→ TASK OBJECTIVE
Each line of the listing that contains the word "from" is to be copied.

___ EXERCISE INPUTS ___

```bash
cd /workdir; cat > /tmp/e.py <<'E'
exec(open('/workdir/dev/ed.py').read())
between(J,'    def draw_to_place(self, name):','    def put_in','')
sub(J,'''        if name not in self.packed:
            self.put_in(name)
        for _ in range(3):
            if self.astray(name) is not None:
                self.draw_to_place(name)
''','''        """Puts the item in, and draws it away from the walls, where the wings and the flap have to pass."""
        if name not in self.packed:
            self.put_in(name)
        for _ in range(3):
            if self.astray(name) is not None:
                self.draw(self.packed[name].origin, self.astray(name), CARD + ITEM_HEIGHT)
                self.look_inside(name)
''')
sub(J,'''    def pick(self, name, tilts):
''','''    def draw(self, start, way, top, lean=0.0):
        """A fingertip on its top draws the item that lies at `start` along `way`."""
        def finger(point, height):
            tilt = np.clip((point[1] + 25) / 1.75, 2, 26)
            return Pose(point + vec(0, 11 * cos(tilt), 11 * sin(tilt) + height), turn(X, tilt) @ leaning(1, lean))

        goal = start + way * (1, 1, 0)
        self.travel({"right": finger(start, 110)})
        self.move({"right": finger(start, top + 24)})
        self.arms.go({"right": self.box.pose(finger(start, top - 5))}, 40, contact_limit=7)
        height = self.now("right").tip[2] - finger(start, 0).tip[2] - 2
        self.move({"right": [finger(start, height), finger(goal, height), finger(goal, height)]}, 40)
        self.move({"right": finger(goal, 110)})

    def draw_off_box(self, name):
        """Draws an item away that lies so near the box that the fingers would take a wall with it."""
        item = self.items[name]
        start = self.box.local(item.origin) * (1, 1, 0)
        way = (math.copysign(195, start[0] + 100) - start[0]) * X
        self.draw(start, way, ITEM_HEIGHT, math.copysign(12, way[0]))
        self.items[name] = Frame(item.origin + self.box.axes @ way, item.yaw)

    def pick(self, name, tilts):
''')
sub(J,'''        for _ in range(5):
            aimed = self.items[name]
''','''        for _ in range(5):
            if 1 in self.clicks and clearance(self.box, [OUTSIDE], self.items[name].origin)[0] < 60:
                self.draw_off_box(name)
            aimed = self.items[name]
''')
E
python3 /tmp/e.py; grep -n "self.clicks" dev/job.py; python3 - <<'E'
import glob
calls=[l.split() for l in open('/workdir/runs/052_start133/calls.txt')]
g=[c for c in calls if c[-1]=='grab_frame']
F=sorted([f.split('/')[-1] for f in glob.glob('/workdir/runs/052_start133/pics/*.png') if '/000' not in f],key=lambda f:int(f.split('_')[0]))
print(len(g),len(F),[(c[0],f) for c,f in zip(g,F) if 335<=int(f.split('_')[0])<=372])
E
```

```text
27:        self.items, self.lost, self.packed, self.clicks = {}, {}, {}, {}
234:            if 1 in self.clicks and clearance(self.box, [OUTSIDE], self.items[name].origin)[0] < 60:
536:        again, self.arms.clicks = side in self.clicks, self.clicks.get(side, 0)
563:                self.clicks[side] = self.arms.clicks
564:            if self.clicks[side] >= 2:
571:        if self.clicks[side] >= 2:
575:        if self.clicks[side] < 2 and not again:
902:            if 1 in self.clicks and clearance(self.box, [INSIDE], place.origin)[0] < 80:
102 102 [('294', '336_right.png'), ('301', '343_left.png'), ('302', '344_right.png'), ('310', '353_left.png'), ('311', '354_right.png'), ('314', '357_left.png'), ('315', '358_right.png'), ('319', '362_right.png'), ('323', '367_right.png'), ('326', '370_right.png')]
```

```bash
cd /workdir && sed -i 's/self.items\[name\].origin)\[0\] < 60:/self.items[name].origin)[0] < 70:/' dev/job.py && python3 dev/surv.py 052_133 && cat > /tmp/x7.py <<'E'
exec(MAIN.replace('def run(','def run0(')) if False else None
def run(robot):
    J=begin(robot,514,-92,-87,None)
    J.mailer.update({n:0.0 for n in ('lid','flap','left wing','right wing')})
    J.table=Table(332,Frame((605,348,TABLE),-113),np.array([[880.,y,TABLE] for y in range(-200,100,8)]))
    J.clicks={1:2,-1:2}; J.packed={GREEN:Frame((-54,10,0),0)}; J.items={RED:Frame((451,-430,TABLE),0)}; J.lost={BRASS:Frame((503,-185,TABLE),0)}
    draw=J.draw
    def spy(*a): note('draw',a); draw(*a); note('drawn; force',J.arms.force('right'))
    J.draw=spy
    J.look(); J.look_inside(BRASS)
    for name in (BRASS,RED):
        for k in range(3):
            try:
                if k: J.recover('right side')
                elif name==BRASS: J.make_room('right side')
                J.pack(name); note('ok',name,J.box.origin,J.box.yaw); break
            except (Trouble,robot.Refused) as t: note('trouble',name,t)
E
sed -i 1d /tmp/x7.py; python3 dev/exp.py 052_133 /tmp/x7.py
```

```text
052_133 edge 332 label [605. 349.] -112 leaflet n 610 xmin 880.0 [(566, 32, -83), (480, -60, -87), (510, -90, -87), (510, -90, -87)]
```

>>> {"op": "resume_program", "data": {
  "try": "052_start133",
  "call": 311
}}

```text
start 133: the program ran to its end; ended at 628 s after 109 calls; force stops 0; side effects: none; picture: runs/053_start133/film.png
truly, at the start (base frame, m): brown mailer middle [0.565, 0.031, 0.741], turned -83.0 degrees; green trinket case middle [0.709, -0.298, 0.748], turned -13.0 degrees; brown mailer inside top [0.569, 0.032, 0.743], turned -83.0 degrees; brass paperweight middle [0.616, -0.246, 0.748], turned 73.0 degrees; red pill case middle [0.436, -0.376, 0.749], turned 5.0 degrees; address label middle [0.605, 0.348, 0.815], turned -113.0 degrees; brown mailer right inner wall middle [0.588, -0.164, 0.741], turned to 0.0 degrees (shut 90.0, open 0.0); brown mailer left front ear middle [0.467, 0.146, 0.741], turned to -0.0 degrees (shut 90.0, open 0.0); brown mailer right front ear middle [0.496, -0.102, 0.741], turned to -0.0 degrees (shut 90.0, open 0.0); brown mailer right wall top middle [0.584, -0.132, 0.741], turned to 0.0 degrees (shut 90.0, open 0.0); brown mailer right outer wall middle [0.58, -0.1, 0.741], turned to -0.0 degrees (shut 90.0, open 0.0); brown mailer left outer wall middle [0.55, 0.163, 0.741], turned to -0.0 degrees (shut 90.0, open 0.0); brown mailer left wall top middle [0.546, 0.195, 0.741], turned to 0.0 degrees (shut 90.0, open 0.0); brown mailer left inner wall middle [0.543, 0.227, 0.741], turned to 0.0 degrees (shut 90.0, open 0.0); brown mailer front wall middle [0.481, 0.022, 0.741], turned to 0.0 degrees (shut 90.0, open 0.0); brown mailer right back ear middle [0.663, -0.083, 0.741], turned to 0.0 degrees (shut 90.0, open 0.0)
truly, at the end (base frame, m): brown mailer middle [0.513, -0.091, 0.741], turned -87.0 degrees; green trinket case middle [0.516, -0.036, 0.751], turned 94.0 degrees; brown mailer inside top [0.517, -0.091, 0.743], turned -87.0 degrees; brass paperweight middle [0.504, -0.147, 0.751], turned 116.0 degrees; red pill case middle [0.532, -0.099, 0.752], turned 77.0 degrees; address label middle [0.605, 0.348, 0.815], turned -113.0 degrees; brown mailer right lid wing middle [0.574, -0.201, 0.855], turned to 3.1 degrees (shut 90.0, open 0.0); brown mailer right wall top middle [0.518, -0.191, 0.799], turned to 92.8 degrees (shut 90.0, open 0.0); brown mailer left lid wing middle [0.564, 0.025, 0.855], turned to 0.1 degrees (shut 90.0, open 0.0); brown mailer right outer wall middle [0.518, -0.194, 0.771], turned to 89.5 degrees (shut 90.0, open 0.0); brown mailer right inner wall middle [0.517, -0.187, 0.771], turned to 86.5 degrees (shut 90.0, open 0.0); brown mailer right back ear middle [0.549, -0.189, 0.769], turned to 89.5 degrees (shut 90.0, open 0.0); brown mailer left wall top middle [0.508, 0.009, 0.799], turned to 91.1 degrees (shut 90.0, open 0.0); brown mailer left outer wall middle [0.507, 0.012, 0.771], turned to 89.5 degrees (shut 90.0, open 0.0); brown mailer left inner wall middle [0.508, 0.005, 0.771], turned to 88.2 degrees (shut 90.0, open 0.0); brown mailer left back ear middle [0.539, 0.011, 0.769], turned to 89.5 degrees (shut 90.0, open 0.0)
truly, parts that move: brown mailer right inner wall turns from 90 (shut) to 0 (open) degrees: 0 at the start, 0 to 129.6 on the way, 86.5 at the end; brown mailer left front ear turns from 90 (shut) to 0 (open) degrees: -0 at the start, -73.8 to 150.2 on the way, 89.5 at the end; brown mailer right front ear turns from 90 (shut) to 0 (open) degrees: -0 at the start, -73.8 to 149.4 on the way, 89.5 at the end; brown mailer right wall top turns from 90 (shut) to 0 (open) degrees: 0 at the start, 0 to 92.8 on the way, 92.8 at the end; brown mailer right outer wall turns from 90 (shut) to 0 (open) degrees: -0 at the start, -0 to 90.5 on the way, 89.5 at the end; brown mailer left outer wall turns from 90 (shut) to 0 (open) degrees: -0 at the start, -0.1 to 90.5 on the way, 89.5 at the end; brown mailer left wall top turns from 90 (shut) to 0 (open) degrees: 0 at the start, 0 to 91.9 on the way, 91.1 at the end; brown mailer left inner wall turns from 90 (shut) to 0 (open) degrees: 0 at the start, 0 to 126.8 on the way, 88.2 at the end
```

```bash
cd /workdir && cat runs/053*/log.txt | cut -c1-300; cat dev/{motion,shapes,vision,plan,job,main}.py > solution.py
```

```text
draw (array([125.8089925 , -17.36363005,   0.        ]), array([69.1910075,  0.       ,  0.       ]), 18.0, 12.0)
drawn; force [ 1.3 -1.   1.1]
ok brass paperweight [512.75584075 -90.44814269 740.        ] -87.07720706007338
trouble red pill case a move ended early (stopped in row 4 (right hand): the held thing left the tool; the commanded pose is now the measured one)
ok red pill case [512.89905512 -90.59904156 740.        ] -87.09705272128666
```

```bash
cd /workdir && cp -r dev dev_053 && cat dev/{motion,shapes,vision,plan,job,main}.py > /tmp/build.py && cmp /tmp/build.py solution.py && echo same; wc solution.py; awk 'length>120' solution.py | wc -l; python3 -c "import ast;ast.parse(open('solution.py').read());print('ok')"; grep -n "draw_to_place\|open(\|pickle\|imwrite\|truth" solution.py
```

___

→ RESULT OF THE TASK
''','''        """Puts the item in, and draws it away from the walls, where the wings and the flap have to pass."""
truly, parts that move: brown mailer right inner wall turns from 90 (shut) to 0 (open) degrees: 0 at the start, 0 to 129.6 on the way, 86.5 at the end; brown mailer left front ear turns from 90 (shut) to 0 (open) degrees: -0 at the start, -73.8 to 150.2 on the way, 89.5 at the end; brown mailer right front ear turns from 90 (shut) to 0 (open) degrees: -0 at the start, -73.8 to 149.4 on the way, 89.5 at the end; brown mailer right wall top turns from 90 (shut) to 0 (open) degrees: 0 at the start, 0 to 92.8 on the way, 92.8 at the end; brown mailer right outer wall turns from 90 (shut) to 0 (open) degrees: -0 at the start, -0 to 90.5 on the way, 89.5 at the end; brown mailer left outer wall turns from 90 (shut) to 0 (open) degrees: -0 at the start, -0.1 to 90.5 on the way, 89.5 at the end; brown mailer left wall top turns from 90 (shut) to 0 (open) degrees: 0 at the start, 0 to 91.9 on the way, 91.1 at the end; brown mailer left inner wall turns from 90 (shut) to 0 (open) degrees: 0 at the start, 0 to 126.8 on the way, 88.2 at the end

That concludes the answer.